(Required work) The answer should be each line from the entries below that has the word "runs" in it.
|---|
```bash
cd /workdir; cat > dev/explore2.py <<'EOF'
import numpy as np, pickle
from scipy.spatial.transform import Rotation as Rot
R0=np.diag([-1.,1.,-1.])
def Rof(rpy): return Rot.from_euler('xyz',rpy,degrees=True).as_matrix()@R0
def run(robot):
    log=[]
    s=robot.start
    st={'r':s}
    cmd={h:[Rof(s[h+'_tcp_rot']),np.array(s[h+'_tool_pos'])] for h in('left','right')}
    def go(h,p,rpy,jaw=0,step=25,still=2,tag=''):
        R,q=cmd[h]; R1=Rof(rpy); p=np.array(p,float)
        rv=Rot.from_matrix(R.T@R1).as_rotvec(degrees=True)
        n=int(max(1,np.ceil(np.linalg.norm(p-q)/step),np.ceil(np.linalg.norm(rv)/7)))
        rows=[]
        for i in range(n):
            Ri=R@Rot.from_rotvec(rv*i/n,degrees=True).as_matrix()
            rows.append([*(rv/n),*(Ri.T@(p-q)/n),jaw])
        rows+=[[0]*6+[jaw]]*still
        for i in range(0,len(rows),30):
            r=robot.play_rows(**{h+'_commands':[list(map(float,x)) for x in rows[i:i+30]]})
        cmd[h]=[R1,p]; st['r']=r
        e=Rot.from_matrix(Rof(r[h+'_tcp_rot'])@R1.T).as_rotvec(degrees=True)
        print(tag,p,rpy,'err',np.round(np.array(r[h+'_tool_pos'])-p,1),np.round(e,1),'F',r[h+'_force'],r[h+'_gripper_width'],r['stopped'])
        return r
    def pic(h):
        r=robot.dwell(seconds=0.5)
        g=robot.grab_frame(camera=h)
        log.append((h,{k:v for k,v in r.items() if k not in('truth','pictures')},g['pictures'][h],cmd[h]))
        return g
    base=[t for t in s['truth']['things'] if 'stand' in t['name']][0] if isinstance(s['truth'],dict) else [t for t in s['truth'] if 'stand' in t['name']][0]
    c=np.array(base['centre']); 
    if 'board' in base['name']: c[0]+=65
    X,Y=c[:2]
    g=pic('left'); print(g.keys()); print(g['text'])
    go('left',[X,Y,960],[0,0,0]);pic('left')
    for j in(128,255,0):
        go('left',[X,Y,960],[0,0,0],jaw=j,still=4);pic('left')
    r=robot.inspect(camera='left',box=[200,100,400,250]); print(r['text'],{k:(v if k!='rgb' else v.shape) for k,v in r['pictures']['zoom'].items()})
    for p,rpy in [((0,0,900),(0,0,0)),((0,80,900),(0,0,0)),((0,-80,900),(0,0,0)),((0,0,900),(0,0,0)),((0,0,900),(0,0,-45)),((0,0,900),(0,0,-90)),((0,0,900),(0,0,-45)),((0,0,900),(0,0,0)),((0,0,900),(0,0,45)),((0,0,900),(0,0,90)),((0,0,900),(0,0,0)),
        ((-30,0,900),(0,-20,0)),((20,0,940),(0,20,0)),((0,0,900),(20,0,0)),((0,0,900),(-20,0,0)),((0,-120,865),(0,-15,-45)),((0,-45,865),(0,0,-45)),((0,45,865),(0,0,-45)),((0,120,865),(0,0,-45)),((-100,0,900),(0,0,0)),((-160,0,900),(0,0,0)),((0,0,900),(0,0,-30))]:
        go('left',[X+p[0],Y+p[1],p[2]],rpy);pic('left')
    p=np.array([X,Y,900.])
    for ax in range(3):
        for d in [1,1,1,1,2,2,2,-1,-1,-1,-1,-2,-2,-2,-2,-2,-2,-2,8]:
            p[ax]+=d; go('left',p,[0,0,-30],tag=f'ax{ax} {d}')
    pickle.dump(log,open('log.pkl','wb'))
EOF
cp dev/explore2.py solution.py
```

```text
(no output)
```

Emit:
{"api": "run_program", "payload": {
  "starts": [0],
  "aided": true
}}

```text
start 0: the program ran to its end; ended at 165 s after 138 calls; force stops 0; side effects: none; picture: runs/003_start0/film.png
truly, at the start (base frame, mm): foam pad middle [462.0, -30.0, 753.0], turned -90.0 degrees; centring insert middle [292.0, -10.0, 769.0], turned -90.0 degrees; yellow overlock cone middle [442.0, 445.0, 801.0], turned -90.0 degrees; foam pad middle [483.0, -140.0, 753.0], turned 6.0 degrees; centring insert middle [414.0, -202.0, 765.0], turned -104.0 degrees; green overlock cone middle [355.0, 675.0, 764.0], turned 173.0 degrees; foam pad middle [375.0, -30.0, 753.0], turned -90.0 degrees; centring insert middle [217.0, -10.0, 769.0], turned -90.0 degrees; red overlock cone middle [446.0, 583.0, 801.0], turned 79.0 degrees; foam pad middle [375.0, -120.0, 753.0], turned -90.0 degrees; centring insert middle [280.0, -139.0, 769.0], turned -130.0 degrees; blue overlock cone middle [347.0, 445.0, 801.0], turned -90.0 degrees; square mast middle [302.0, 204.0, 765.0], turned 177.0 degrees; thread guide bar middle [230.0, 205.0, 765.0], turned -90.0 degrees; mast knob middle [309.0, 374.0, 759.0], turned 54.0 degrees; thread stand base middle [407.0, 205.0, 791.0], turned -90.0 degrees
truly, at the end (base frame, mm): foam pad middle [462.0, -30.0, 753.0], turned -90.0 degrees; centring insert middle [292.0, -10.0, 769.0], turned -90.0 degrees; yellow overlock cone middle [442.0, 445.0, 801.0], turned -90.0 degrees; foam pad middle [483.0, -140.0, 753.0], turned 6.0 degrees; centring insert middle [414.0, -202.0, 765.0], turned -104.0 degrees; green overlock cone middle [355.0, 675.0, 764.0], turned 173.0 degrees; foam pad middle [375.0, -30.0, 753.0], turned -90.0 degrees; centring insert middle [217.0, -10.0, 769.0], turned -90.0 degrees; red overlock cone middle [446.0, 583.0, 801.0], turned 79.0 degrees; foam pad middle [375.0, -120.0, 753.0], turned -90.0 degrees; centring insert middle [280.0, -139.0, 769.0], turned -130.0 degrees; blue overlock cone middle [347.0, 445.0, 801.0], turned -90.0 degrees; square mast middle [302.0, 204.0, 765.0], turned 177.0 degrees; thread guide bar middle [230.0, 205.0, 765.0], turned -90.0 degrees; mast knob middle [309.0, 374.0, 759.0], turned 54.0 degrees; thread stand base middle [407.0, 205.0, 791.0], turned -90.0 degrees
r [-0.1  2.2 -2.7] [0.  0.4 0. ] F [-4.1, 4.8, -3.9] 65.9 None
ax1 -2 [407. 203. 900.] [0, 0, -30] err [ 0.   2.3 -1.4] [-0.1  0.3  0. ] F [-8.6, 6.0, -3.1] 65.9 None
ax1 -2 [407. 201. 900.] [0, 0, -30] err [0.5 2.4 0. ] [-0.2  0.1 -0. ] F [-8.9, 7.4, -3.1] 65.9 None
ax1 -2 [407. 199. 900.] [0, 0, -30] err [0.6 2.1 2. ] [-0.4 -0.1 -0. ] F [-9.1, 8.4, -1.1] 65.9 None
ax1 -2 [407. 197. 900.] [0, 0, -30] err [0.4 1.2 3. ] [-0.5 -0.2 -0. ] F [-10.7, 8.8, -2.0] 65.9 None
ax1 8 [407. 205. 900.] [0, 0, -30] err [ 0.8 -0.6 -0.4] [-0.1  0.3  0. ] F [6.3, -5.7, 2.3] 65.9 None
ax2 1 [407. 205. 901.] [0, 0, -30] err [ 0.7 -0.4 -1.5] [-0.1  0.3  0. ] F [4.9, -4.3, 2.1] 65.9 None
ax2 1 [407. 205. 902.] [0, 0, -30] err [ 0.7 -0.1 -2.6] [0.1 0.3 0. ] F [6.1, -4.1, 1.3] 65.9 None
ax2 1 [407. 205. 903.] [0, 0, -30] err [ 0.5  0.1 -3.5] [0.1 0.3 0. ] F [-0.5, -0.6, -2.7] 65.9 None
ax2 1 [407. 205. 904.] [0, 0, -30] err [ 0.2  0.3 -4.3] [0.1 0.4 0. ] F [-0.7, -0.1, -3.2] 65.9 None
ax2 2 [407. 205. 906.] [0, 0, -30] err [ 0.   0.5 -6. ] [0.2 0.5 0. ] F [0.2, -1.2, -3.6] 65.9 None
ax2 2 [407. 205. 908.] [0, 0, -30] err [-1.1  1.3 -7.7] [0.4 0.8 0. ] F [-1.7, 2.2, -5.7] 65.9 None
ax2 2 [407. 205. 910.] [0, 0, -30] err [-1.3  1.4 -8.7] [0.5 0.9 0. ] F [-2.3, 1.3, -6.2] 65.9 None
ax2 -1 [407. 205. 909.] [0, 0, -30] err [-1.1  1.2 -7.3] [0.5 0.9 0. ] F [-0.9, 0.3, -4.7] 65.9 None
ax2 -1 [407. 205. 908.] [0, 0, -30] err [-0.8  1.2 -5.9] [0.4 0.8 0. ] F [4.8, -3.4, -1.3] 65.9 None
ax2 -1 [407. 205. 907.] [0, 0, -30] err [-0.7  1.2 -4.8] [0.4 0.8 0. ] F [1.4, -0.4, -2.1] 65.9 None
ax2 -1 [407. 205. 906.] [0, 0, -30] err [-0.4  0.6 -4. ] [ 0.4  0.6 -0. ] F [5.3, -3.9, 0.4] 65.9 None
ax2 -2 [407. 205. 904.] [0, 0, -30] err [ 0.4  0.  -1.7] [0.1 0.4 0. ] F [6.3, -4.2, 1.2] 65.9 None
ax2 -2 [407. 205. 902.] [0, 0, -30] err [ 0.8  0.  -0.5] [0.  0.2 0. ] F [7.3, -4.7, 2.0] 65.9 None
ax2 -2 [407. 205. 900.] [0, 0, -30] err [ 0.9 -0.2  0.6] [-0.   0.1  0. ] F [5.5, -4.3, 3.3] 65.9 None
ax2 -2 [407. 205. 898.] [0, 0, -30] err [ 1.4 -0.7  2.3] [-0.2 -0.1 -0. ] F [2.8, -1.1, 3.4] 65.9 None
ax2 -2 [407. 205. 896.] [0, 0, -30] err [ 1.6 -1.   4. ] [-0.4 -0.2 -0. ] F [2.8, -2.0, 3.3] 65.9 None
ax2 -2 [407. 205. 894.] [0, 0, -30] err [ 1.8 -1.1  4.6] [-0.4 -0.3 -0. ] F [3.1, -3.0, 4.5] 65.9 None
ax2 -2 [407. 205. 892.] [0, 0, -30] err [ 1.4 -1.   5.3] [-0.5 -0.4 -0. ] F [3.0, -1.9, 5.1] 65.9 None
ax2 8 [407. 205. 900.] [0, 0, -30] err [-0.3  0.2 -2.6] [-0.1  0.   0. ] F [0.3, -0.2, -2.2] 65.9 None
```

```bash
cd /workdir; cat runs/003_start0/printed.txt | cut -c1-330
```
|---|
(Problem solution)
start 0: the program ran to its end; ended at 165 s after 138 calls; force stops 0; side effects: none; picture: runs/003_start0/film.png
cd /workdir; cat runs/003_start0/printed.txt | cut -c1-330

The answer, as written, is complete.